The pile foundation is a deep foundation that is often used in the construction of high-rise buildings and small-scale buildings. The foundation is required to have a greater bearing capacity than the load on it. This study aims to determine the maximum bearing capacity of the foundation against the work load including the additional load from the 15-story Lamongan Muhammadiyah University building which was found to be cracked. Calculation of the bearing capacity of a single pile is carried out to determine the bearing capacity of a single pile using the Mayerhoff, Reese O'neil, and Reese and Wright method.
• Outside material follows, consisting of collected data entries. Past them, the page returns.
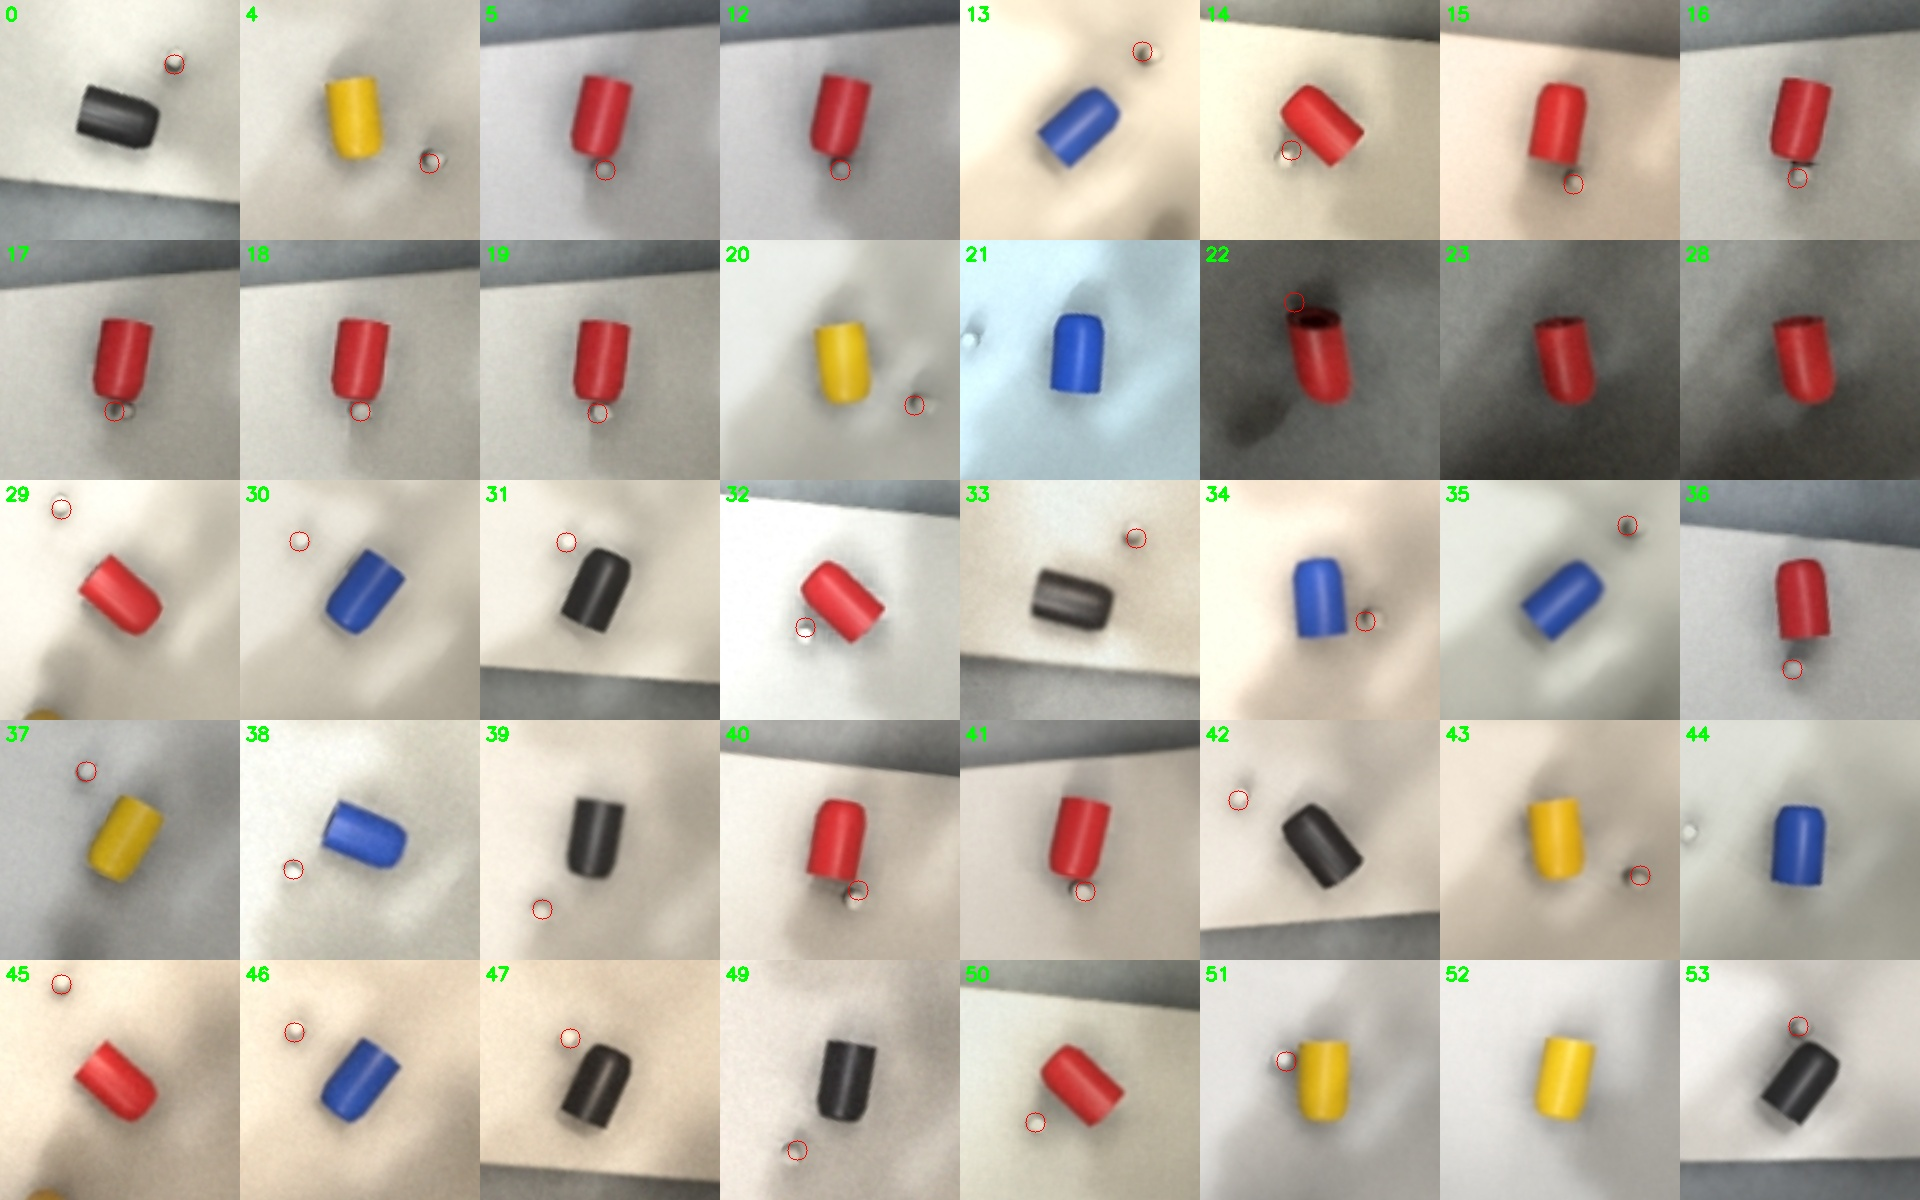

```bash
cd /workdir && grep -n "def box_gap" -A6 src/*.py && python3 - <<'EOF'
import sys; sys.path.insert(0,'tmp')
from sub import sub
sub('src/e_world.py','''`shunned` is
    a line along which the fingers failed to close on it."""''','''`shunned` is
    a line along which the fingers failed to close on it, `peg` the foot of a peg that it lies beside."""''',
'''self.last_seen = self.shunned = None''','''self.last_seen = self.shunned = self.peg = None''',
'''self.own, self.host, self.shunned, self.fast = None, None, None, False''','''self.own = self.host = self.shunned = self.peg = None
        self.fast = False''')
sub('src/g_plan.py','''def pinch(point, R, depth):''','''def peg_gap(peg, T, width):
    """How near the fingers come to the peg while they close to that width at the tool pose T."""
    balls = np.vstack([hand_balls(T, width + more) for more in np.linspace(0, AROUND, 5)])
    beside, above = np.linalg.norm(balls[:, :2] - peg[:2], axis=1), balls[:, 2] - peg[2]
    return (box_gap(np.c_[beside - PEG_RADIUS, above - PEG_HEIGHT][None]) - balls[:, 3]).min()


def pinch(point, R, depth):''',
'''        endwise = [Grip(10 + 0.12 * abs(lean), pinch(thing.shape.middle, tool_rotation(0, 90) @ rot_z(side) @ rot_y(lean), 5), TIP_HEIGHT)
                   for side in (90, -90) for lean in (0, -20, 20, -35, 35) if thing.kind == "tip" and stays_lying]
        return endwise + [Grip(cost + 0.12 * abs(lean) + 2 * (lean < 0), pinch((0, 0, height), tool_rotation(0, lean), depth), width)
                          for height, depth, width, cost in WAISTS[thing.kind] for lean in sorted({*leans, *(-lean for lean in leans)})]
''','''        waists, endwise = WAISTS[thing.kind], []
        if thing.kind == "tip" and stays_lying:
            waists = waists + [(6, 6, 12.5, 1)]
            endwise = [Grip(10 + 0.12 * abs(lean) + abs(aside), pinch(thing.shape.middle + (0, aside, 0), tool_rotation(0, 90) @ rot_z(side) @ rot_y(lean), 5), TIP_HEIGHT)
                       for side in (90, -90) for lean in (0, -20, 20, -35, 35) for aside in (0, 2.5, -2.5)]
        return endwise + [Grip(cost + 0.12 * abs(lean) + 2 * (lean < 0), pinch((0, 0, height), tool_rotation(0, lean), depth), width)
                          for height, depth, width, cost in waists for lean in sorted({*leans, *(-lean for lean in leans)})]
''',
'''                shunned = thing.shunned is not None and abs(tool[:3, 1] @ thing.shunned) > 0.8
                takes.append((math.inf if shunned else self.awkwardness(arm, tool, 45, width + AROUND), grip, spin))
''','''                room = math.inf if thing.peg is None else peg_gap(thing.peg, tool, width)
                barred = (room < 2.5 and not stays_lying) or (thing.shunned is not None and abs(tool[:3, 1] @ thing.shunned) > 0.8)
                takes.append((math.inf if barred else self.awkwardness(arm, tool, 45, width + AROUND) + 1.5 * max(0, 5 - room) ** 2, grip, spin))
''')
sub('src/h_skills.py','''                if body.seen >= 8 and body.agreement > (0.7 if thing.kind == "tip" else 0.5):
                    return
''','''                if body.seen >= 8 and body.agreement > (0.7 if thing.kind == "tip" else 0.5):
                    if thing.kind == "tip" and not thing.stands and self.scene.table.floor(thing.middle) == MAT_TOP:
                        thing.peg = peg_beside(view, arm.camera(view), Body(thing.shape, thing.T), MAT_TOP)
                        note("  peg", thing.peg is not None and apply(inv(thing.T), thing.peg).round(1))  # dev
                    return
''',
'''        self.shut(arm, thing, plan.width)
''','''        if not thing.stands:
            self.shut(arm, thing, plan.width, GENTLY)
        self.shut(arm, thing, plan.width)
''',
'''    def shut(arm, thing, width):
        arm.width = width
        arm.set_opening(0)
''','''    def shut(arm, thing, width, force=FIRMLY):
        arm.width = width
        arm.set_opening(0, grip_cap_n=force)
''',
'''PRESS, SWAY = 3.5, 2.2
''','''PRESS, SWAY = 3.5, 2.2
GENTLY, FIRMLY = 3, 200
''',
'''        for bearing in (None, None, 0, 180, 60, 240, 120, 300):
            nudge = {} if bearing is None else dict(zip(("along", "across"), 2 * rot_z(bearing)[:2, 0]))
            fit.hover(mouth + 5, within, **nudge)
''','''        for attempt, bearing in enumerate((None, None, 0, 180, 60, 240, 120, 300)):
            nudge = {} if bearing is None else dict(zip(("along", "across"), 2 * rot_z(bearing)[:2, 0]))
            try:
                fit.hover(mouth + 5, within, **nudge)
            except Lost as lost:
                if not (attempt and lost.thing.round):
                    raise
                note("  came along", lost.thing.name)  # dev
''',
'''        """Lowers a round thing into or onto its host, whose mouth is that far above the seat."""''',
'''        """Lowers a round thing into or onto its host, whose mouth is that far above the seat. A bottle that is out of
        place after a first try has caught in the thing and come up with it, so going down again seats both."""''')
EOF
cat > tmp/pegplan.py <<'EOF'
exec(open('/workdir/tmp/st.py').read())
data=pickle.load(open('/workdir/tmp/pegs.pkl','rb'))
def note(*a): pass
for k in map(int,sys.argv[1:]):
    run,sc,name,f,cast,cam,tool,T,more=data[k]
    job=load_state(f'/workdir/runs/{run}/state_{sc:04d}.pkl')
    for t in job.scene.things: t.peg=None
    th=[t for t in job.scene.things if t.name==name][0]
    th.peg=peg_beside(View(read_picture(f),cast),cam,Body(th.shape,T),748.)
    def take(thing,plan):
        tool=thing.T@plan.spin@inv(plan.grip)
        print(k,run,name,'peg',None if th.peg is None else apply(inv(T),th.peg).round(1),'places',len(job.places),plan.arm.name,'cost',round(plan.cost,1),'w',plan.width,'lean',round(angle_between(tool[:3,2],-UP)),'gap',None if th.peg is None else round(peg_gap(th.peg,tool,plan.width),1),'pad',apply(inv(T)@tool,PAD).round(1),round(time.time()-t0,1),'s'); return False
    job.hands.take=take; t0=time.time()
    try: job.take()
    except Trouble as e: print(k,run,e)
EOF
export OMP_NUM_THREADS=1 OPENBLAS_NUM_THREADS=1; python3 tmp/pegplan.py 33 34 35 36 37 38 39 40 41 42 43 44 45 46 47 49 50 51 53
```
Calculation of the bearing capacity of group piles is carried out to determine the bearing capacity of piles in one group using the Converse-Labarre, Los Angle Group, and Seiler-Keeney methods. Controlling the bearing capacity of single and group pile foundations, whether they are able to withstand the load on them using the axial loads and moments obtained. The results of the calculation of the bearing capacity of a single pile foundation at a depth of 30 m using the Meyerhoff calculation method obtained the carrying capacity of a single pile permit (Q_a) at point DB-1 of 916,80 tons and DB-2 of 916,80 tons, Reese and O' neil obtained Power single pile permit bearing (Q_a) at point DB-1 of 668,67 tons and DB-2 of 668,67 tons, Reese and Wright obtained single pile permit bearing capacity (Q_a) at point DB-1 of 1.070,08 tons and a DB-2 of 1.070,08 tons, while the shamanic strength of the largest pile group foundation was obtained using the Converse-Labarre method with ultimate bearing capacity using the Reese anad Wright method, bearing configuration from the pile group capacity (Q_g) (2 x 2) obtained at point DB -1 of 9.733,45 tons and DB-2 of 9.733,45 tons, configuration (2 x 3) at point DB-1 of 13.810,45 tons and DB-2 of 13.810,45 tons, configuration (3 x 2 ) at point DB-1 of 13.810,45 tons and DB-2 of 13.810,45 tons. The results of controlling the bearing capacity of the foundation by looking at the value of the allowable bearing capacity is greater than the value of the axial load (P ≤ Q_g). From the calculation of the bearing capacity of the piles it can be concluded that the pile foundations at points DB-1 and DB-2 are safe.